We're ever so impressed with ourselves as a species. We think that we are patently unique and unlike all other animal life forms. Yet we seem, by some estimations, to be inexorably headed towards executing precisely the same kind of population collapse that is the signature of any species that has overcome key controls on its numbers.
We have conquered all of our large natural predators. We are well into the process of conquering all of our small natural predators: the likes of fungal, bacterial, and viral diseases. We have unprecedented power to exploit the resources of our environment and convert other life on Earth into products for our consumption. The dominant economic system of capitalism dictates that we not hold back in harnessing this power in the pursuit of perpetual economic growth.

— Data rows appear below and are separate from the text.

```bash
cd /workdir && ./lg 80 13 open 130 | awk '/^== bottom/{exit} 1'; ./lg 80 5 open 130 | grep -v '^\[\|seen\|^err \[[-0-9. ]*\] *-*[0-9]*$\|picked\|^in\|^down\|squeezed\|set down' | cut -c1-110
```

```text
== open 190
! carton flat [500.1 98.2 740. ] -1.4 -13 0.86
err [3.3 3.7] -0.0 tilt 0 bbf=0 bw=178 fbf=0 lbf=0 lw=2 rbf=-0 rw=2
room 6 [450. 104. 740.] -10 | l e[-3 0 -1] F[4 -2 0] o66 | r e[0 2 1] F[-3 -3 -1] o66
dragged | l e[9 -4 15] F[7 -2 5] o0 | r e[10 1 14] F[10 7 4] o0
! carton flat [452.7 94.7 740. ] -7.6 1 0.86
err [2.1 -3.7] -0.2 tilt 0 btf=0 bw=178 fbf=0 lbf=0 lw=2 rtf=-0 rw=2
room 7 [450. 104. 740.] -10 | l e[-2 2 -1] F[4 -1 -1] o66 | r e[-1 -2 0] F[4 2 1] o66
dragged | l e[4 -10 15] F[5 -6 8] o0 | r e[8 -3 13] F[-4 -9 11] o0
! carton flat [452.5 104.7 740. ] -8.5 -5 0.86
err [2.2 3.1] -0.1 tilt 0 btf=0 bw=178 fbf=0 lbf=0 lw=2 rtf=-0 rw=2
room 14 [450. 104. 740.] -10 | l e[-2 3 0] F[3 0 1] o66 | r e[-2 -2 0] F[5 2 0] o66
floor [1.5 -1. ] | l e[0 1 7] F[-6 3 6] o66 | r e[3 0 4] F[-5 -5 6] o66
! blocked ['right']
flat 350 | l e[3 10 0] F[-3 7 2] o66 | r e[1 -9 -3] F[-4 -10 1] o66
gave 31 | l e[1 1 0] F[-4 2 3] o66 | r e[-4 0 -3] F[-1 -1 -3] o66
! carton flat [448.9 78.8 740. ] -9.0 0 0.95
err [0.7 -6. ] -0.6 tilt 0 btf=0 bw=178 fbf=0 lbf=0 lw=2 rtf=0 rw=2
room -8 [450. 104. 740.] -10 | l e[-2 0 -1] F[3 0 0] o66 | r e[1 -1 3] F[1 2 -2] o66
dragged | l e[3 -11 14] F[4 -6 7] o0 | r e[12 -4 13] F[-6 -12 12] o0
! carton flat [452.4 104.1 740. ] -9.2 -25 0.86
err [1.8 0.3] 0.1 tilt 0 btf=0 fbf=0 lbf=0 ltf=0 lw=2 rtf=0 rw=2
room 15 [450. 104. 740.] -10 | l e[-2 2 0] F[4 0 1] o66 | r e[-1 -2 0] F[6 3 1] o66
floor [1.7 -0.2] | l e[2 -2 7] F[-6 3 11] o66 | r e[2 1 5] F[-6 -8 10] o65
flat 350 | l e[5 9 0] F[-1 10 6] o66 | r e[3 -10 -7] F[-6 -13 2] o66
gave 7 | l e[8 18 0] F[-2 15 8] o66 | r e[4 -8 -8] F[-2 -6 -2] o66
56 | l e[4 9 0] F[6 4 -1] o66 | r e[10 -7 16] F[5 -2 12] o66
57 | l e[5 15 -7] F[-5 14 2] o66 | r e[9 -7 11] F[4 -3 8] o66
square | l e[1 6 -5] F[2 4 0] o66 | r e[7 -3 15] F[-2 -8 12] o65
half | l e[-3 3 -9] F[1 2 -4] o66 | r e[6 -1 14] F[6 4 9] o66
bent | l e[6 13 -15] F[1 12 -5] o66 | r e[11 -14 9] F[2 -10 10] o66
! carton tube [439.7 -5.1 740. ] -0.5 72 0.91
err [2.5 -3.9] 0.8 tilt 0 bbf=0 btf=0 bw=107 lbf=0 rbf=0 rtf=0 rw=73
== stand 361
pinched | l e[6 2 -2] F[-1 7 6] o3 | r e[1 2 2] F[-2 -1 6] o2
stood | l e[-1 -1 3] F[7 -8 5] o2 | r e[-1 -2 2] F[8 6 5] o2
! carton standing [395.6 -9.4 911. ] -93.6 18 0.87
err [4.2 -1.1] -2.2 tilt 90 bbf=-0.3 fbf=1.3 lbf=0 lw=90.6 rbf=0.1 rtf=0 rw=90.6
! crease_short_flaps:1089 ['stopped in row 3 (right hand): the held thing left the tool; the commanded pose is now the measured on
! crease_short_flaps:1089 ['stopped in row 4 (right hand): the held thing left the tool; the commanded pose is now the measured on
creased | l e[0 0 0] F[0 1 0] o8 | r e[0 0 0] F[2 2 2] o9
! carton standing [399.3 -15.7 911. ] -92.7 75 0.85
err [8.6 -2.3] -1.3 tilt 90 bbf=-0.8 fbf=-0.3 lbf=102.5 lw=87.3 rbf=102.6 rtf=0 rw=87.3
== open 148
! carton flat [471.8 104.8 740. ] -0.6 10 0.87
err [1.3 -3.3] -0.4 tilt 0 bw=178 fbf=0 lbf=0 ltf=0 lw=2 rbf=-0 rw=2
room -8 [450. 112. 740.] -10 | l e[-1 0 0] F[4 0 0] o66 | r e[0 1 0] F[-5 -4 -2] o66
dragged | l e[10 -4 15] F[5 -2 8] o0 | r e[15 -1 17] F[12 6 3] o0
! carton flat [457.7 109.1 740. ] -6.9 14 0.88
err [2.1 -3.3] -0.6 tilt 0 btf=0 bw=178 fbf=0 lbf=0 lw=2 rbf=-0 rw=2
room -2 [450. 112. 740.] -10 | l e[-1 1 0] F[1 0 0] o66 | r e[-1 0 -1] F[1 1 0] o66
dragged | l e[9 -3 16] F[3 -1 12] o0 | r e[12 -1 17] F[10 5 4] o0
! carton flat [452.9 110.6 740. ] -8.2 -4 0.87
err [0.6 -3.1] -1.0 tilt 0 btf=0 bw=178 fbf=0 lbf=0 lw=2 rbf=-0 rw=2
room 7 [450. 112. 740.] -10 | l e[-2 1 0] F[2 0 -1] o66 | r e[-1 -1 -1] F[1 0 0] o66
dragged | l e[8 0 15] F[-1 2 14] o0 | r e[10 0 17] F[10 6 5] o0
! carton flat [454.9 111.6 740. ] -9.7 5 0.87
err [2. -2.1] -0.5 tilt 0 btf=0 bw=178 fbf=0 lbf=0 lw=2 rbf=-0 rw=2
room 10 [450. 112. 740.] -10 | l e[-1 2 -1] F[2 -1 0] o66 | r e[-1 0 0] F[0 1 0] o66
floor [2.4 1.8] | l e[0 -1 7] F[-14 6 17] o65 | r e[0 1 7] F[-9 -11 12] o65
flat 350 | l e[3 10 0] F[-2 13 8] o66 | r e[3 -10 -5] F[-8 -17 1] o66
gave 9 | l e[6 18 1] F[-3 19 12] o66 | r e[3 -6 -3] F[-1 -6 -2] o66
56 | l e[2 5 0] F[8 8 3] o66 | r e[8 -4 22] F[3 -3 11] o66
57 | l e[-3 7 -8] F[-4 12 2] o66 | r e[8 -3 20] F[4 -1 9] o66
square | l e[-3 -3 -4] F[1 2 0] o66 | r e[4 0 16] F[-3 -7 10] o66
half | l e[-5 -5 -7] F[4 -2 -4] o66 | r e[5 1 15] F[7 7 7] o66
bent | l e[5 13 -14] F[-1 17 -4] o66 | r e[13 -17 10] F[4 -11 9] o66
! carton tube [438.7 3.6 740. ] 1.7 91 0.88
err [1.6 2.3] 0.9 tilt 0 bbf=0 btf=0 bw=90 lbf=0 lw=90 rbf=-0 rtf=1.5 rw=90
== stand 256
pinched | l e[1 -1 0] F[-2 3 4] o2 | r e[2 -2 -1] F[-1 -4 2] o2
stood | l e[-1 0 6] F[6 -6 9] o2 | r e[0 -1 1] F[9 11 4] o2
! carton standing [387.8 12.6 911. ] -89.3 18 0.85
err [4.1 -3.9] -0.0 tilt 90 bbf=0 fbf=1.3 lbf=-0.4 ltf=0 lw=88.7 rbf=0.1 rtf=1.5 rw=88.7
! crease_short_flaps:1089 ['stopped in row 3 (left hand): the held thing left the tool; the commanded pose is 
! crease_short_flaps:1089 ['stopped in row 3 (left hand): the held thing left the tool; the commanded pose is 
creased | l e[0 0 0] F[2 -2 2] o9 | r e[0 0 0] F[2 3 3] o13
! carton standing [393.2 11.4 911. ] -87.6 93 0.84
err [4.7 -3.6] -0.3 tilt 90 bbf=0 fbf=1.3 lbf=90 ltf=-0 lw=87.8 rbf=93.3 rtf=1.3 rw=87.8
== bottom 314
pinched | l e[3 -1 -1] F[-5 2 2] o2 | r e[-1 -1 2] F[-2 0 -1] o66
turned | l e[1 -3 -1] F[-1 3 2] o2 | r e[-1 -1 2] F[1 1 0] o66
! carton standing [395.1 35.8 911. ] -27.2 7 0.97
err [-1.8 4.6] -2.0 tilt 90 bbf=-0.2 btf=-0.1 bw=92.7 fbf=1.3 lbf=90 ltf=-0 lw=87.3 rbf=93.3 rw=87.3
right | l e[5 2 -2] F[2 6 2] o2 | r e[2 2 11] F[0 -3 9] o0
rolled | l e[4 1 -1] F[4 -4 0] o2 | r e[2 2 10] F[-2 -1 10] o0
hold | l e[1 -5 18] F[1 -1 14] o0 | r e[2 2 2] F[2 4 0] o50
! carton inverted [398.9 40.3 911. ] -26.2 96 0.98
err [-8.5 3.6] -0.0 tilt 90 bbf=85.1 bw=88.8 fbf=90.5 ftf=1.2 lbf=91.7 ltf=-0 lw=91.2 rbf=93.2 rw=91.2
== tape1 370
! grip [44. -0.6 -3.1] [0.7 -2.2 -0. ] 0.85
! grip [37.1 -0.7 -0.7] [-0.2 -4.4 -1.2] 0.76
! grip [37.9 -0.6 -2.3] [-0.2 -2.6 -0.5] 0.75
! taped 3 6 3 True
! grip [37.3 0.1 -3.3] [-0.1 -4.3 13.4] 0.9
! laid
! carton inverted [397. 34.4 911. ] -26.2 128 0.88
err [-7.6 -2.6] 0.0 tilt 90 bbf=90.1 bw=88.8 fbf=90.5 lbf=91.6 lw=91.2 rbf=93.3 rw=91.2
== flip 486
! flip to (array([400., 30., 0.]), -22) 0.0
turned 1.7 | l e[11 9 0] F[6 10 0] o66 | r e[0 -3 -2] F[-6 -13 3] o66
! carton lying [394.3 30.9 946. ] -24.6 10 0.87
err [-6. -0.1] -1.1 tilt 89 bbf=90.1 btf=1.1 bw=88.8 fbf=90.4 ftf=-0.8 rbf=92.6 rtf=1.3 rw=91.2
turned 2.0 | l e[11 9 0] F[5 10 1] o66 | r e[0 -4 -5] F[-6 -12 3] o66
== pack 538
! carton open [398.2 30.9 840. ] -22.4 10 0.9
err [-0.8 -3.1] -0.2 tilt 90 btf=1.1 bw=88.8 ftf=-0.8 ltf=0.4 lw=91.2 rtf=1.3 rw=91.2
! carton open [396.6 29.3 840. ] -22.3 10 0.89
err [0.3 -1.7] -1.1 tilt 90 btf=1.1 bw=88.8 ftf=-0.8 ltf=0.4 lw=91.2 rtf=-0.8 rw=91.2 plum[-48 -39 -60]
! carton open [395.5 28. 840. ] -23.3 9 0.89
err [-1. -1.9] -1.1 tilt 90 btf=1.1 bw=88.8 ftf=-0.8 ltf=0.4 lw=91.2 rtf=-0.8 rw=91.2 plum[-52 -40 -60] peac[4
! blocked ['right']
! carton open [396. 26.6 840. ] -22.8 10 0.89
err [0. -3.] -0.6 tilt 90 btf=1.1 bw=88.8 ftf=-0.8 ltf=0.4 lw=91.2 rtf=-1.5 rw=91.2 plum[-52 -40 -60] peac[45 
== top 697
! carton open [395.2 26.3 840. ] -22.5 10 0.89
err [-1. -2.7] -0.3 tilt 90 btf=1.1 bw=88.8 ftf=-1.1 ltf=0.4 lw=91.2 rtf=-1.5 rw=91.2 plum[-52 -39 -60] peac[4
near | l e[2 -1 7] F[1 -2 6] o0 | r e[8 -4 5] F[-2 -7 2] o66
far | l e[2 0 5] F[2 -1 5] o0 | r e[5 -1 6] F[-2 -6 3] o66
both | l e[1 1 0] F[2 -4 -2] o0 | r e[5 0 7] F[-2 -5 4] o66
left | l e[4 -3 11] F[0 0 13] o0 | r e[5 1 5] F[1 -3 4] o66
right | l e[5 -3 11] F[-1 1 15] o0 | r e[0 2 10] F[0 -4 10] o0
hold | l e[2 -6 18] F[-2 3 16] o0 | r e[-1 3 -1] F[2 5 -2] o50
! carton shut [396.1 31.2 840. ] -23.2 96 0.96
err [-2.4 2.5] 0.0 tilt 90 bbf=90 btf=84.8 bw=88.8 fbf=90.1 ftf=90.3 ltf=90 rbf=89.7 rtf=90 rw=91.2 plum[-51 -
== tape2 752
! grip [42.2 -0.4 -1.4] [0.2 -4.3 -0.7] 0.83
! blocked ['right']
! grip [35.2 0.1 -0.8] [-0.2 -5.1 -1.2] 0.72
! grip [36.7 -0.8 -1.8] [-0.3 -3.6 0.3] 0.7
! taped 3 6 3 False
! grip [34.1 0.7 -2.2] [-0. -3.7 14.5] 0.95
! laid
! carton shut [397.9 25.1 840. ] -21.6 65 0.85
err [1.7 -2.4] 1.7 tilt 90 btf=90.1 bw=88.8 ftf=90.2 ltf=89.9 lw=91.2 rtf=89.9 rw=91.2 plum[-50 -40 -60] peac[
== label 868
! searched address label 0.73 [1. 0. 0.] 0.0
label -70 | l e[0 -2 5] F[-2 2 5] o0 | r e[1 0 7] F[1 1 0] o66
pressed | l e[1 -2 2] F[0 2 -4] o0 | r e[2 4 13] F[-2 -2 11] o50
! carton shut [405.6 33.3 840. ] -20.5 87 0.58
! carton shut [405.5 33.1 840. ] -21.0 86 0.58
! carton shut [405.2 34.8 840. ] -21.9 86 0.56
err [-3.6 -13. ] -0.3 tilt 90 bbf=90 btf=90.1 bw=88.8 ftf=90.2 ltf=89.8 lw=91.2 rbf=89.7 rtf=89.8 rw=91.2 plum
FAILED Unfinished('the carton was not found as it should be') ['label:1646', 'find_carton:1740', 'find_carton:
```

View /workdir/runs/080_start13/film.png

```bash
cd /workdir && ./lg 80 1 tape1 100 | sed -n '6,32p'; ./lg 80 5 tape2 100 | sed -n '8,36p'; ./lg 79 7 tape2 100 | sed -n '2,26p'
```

Is capitalism merely a more circuitous and nuanced macro level expression of the same primal animal trait that leads species to their population peak and the threshold of a mass die off? It takes a certain kind of arrogance to assume that humans are so distinctly different to other animal life forms that we would assume that we are exempt from the same kinds of macro patterns that operate in the larger biosystem.
Nowhere is this faithful adherence to fundamental patterns of macro behavior more evident than our stubborn unwillingness, as a species, to recognize and respond appropriately to the impending decline of oil - arguably the single most important engine driving our relatively recent runaway success as a species.
We seem destined, as if by some innate feature of the behavior of species, to sail on obvliviously into the calamity of peak oil production and the attendant blowback from industrialization that is Global Warming.